I appreciate the Twitter fundraising campaigns that @Pistachio has made me aware of. Those of us at http://4Grants.Net are planning to offer tele-fundraising events in 2009.
So, we’re not that far … here in Nevada … from making this a reality … perhaps even with SW’s if Hugh Heffner wanted to help us with a tele-fundraising event. Is Hugh on Twitter?
Thanks!
Phil Johncock
http://twitter.com/PhilJohncock
There are people who have started to use twitter to these kind of ends. I met @hundreddollar on twitter, and she was using twitter this last week to help a homeless shelter in Portland, OR. The shelter was over crowded and severely lacking in funds to help everyone. She started a campaign using twitter to direct people to one of her blog entries where they could use the “chip-in” widget to donate money.
Here’s her tweet:
“please retweet: raising funds to help CityTeam care for & rehabilitate PDX’s homeless, donations matched 1:1: http://tinyurl.com/83jv8r”
There was also another news article about how people in Vancouver, Canada who were arranging a meet-up. However they decided to gather their old warm clothes and hand them out to the homeless. Here’s the link: http://bit.ly/N7ZU
Hope you find this interesting.
Of course the major difference between my previous comment and your point is that this was a mobilization effort to help the people as opposed to a effort to get those in need on twitter.

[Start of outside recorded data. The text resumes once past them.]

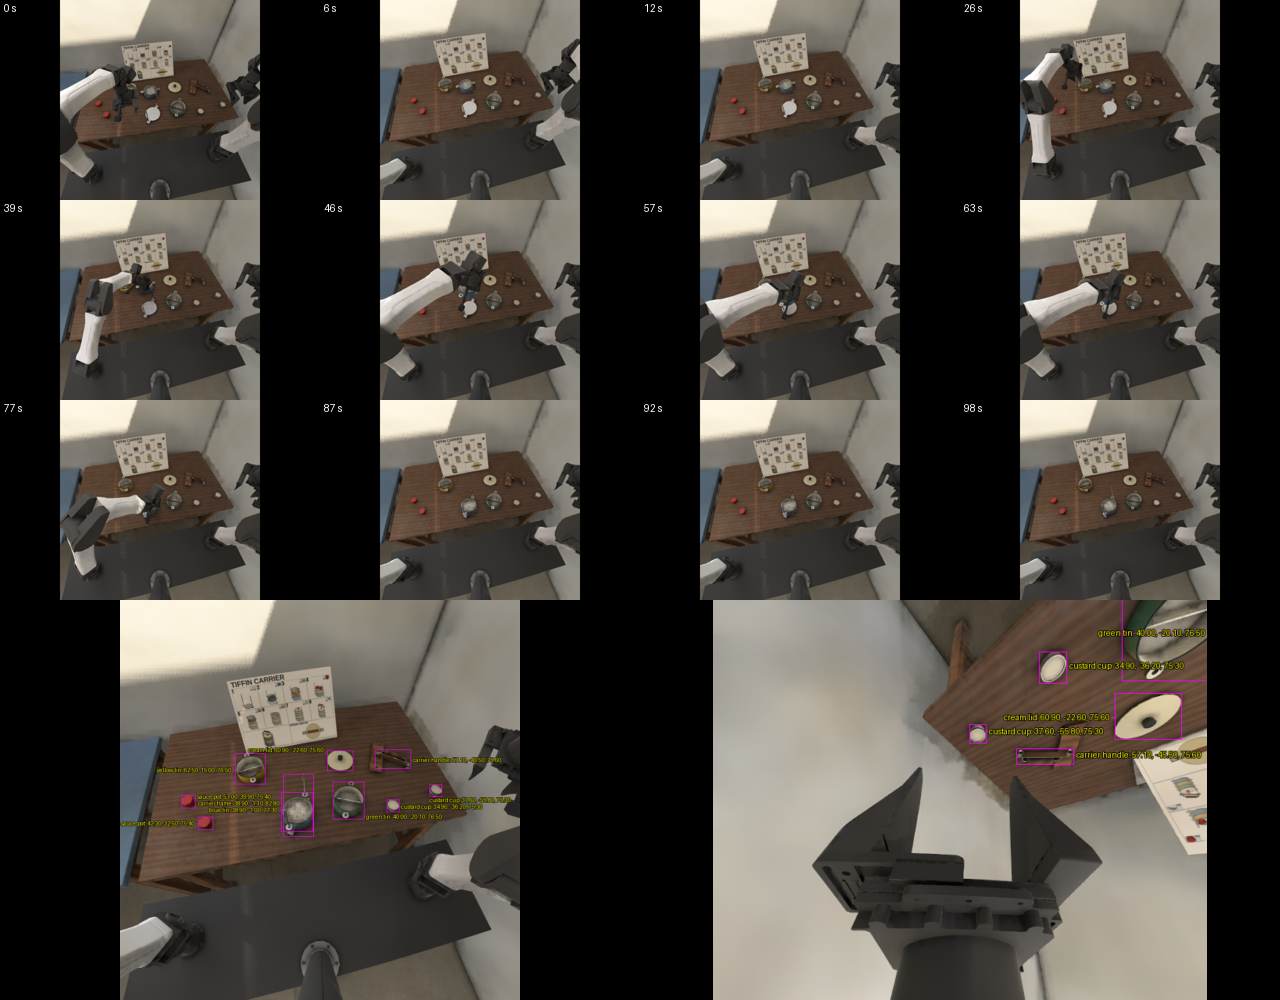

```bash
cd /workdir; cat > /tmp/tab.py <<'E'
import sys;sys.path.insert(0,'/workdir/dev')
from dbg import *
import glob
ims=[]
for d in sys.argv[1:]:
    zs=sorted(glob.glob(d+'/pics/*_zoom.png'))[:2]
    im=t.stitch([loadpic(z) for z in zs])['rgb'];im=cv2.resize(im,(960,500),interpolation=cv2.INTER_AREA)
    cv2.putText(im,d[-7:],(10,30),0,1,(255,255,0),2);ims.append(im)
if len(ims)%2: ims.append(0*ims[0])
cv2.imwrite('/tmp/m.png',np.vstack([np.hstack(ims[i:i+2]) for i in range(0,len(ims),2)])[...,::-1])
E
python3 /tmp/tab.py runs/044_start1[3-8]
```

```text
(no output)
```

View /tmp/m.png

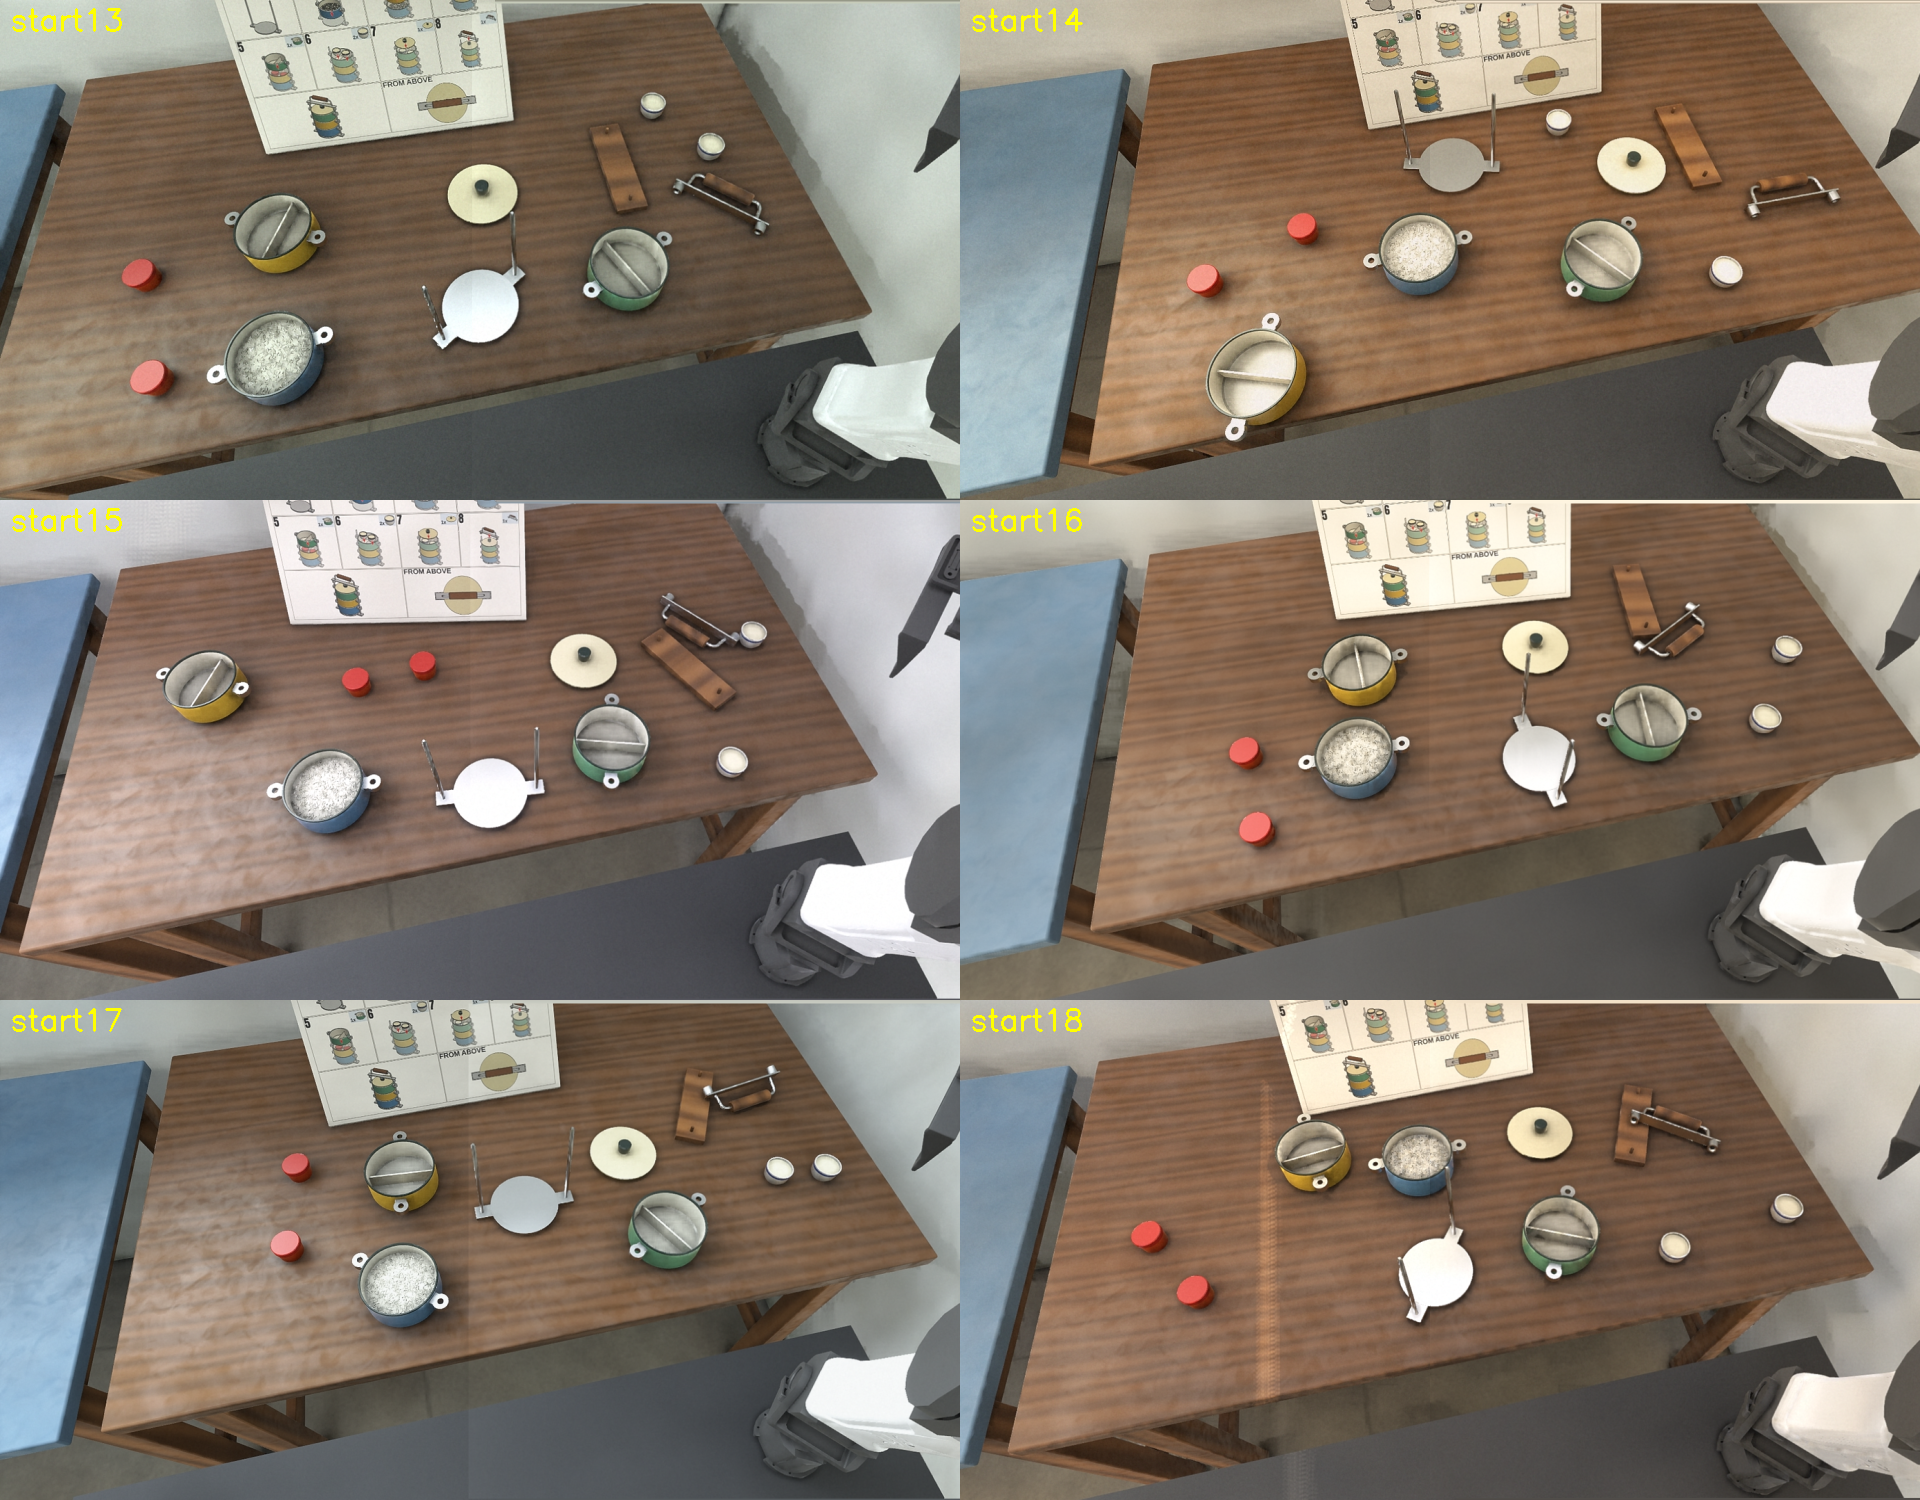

I’m all for that. I’ve been following @thehomelessguy since the day I started twittering. Actually I learned about twitter from his blog. I see a lot of potential to create good in local communities with social media. For me, I have a few local followers who know I am looking for work and have kept me up to date on any postings they hear about. A couple of my twitter friends have actually cleaned up my resume a bit for me for free. While I can’t say that I have found a job yet through social media, I can say I have more support and that helps me stay upbeat about my situation.
I can also add that social media has been my school this past year. I have been able to attend free webinars and other events that I other wise wouldn’t have even heard about. My learning process has moved light years ahead because of all the wonderful people in social media that just want to share their knowledge. Getting marginalized populations into using social media tools may just be the critical difference for them. Now if we can just figure out a way to keep those who use social media to abuse these marginalized folks publicly, we’d have a winner on our hands.
Just a thought, but as well as offering people more options in finding ways to change their situation, tools like Twitter etc could evolve into tools for also making life safer for people in precarious positions e.g. a sex workers could use it to ensure that their locations are always known and be able to alert others in the area if needed, or to share information about dangerous encounters.
This is a little bit on a tangent to the topic, but I would also add the potential to use Twitter, (or a similar ‘kid-friendly’ version) to create a virtual ‘pen-pal’ situation where kids and students in more affluent or developed countries could be matched up with kids from less fortunate circumstances. It could be used to help build awareness and connection, similar to student-exchange, fresh air summer programs, and other types of outreach. The advantage, certainly is the immediacy, the simplicity to deploy, and the incredibly low start-up costs.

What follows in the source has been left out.